Selasa, 31 Januari 2023

Tabula Rasa (2014): Saat Orang Papua Memasak Masakan Padang

Di sekitar jalan menuju kosku, tepatnya di jalan menuju Museum Prasasti, ada empat Kedai Masakan Padang yang berjejer dengan jarak yang tak jauh. Aku bertanya-tanya, mengapa orang-orang Padang tak ada takut-takutnya berkompetisi dengan satu rasnya sendiri, dalam jarak yang dekat. Bisa jadi itu bukan kompetisi, tapi persaudaraan, sebagaimana yang dikatan Mak Uwo dalam film ini.

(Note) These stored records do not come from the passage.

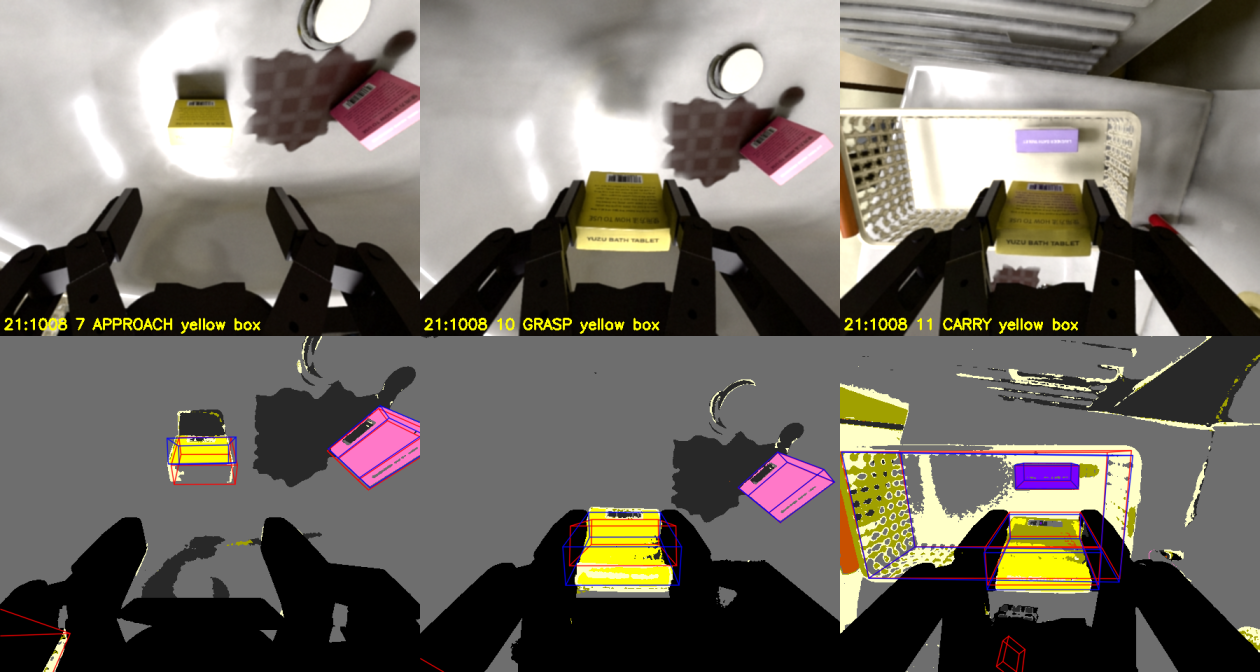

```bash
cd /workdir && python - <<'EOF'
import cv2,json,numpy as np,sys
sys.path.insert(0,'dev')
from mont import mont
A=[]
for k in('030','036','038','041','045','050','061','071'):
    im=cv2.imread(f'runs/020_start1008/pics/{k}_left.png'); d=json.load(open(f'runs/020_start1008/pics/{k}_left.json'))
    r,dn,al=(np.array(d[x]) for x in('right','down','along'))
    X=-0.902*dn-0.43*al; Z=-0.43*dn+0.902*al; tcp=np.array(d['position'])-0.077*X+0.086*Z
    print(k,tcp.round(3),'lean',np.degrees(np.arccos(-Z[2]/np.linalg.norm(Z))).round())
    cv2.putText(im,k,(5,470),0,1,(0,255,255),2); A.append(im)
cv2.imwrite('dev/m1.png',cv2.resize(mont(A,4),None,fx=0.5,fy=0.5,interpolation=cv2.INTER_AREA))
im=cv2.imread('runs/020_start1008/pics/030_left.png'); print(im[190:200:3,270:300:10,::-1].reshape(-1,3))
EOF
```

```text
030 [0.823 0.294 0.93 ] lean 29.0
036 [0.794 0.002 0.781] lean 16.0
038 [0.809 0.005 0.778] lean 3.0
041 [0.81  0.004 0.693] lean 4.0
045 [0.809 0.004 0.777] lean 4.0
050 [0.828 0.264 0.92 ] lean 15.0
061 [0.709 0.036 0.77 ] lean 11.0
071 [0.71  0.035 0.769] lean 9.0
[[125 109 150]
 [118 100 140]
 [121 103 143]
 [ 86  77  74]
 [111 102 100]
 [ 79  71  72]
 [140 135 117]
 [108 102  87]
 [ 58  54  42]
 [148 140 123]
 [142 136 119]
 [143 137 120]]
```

Ya, itu kesan yang kuingat ketika menonton film Tabula Rasa. Tapi film ini lebih kompleks dari yang kuduga. Kayak membayangkan sebuah dunia lain, yang diisi dengan masing-masing suku di Indonesia, dari Minang, Papua, Sunda, Jawa, hingga suku Kei barangkali hidup dalam satu rumah. Dan hal ini barangkali pernah kurasakan ketika sekolah.

Di film ini, Emak (Ria Irawan), Parmanto (Yayu Unru), dan Natsir (Ozzol Ramdan) yang adalah orang-orang Minang, dipertemukan dengan Hans (Jimmy Kobogau) orang Papua. Mimpi Hans sebagai pemain sepak bola profesional karam karena dia ditolak (bagaikan sampah yang dicampakkan). 

Kaki Hans yang sedikit pincang akibat cedera dirasa tak mendukung untuk dia jadi pemain sepak bola. Ya, ini diibaratkan seorang penulis tangannya cacat tapi dianggap tak jago dalam menulis.

Hans yang juga seorang yatim piatu pun hidupnya makin terlunta-lunta di pinggiran Jakarta. Lalu ada Emak yang menolong, karena Hans mengingatkan Emak akan anak laki-lakinya yang meninggal karena gempa di Padang. Hans pun diam-diam jadi anak angkat Emang, Hans diajari memasak masakan Padang, dan dia bisa membuktikan diri jika dia ternyata juga jago memasak masakan Padang.

Yang menarik, bagaimana budaya orang Padang dan budaya orang Papua dibenturkan. Orang Papua yang ceplas-ceplos, kasar, keras, pemalas, emosian, tak bisa menyimpan uang dengan baik; bertemu dengan orang Padang yang hemat, pandai mengatur uang, pekerja keras, dan ramah. Adaptasi antar keduanya terlihat dalam film ini, dan tentu Hans sebagai suku yang dianggap marjinal dalam film ini menunjukkan karakter aslinya. Pemunculan karakter ini jadi semacam stigma sendiri, tapi juga dikurasi oleh sang sutradara untuk menunjukkan ketegangan.

Dalam film ini pula, secara tak langsung aku diajari terkait teori memasak dan memilih material untuk dimasak. Bahwa bawang impor yang murah dan kelihatan segar itu rasanya tak setajam bawang merah yang kecil dan ditanam di tanah sendiri. Lalu bagaimana cara menikmati masakan Padang hingga papeda, cara membuat Gulai Ikan Kakap (alih-alih rendang).

Masing-masing aktor dalam film ini memiliki karakter yang kuat, yang membentuk keseluruhan cerita. Dunia ini rasanya memang dipenuhi dengan kontradiksi-kontradiksi. Dari kontradiksi itu kita sama-sama belajar. Tokoh-tokoh dalam film ini membumi, dan jika kita menjadi salah satunya, belum tentu bisa lebih baik membuat keputusan ketimbang mereka.

Moment paling mengharukan buatku saat Parmanto yang sedang bekerja untuk rumah makan Padang seberang memesan masakan Padang buatan rumah makan Emak yang masakannya dibuat oleh Hans. Di situ kek terlihat, kualitas tak pernah bohong, bahkan kualitas ini bekerja untuk bidang-bidang lain seperti menulis. 

Dalam film ini aku melihat bagaimana makanan yang tak bernyawa itu bisa hidup dan berbicara sangat banyak. Bagaimana kedai Padang sebagaimana gerai waralaba KFC yang bisa ditemukan dengan mudah di mana-mana. Atau tentang bagaimana Indonesia Timur dan Barat yang bersatu di Jawa.